O’Rourke interprets Smith’s take on economic history–in which he lays out how capitalism, in the person of middle-class merchants in the Middle Ages banding together in trade guilds that ended up exerting unheard-of leverage over the aristocracy, defeated feudalism–as saying that the bulk of Western humanity freed itself from serfdom not by force of arms but by economic clout. “A revolution of the greatest importance to the public happiness,” Smith wrote, was brought about by businessmen “who had not the least intention to serve the public.” O’Rourke’s normally wry prose gets uncharacteristically preachy on this admittedly fascinating point–he extends Smith’s thinking with hyperbole instead of reason, like a Young Republican who just discovered the awesomeness of Ronald Reagan.
Smith wasn’t only a dynamic believer in human rights, argues O’Rourke, he was also an effective evangelist for the positive societal benefits of selfishness, like a sane Ayn Rand. Who better to look out for ourselves than us? Helping yourself helps the world, or as O’Rourke has it: “A broke, naked, hungry, and self-loathing me is of no use to anyone in the neighborhood.” It’s at points like this where O’Rourke is most useful–he can boil down the essence of Smith’s theses without succumbing to the author’s professorial bloviating, frequent forays into obscurity, and occasional blatant contradiction, highlighting them instead with snarky asides. (At least one part of The Wealth of Nations, he remarks, is so impenetrable as to be “like reading Modern Maturity in Urdu.”)
But though he rarely passes up the chance to toss off a bon mot, O’Rourke succeeds in treating the book with the seriousness it demands.
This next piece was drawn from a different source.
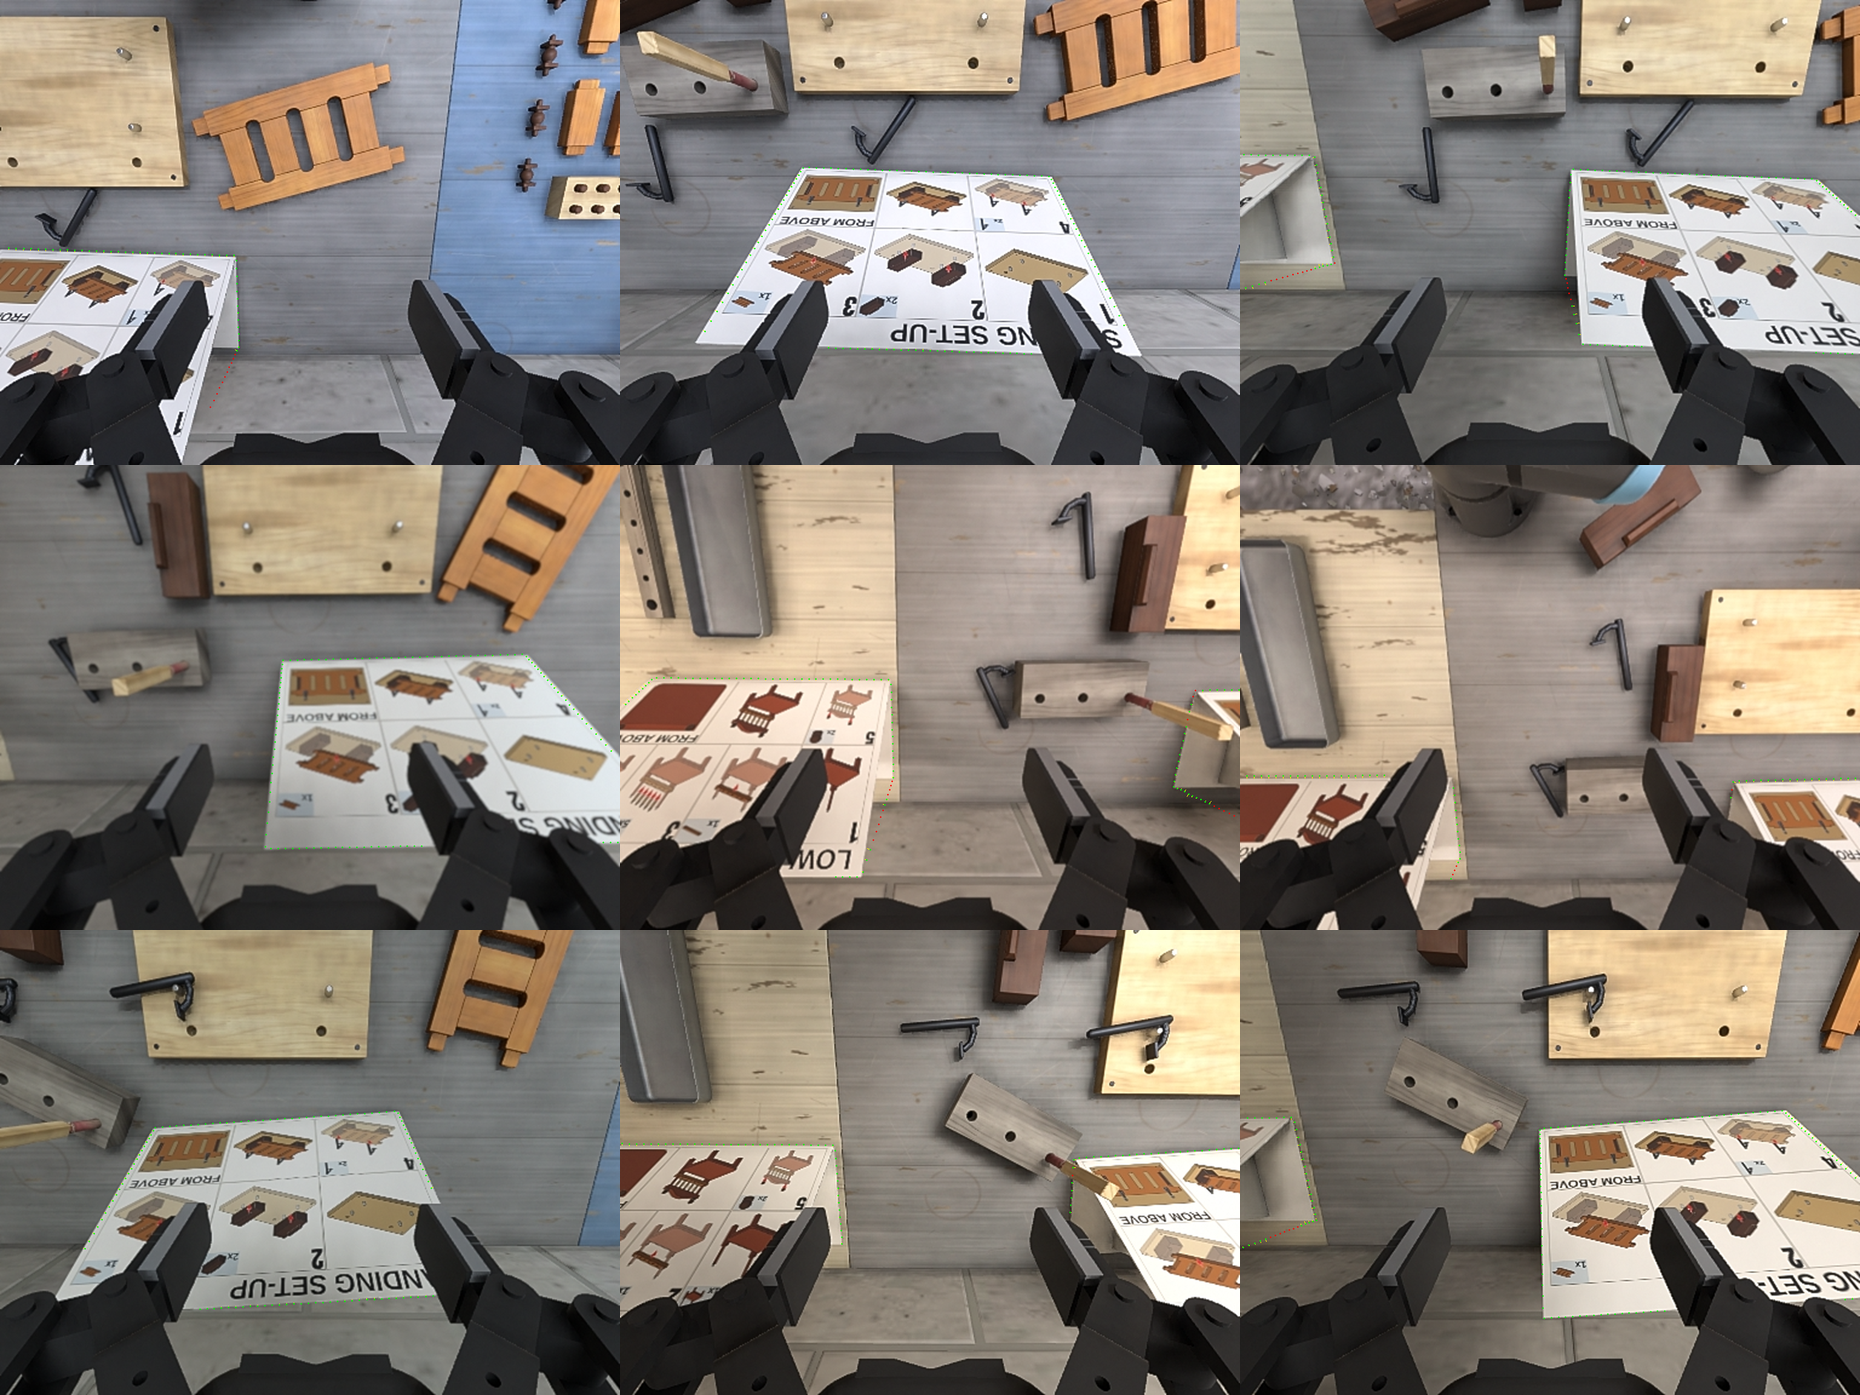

Ultimately he’s more impressed with Smith than he is with himself. An enjoyable appendix, the “Adam Smith Philosophical Dictionary,” even gives him the opportunity to include choice Smith lines he couldn’t fit in elsewhere, organized under pithy headings like “Famine, Avoidance of” or “Televangelists.”
As intellectual compromises go, you could do a lot worse than this book-length book report, especially given that the real choice for most people is between reading it or never considering Adam Smith’s bilious tome at all. It whetted my appetite for the next books in the series: one on the Koran, by Islamic scholar Bruce Lawrence, is already in stores, and another on Darwin’s legendarily dry Origin of the Species is due in March. Now if only somebody would do Gravity’s Rainbow.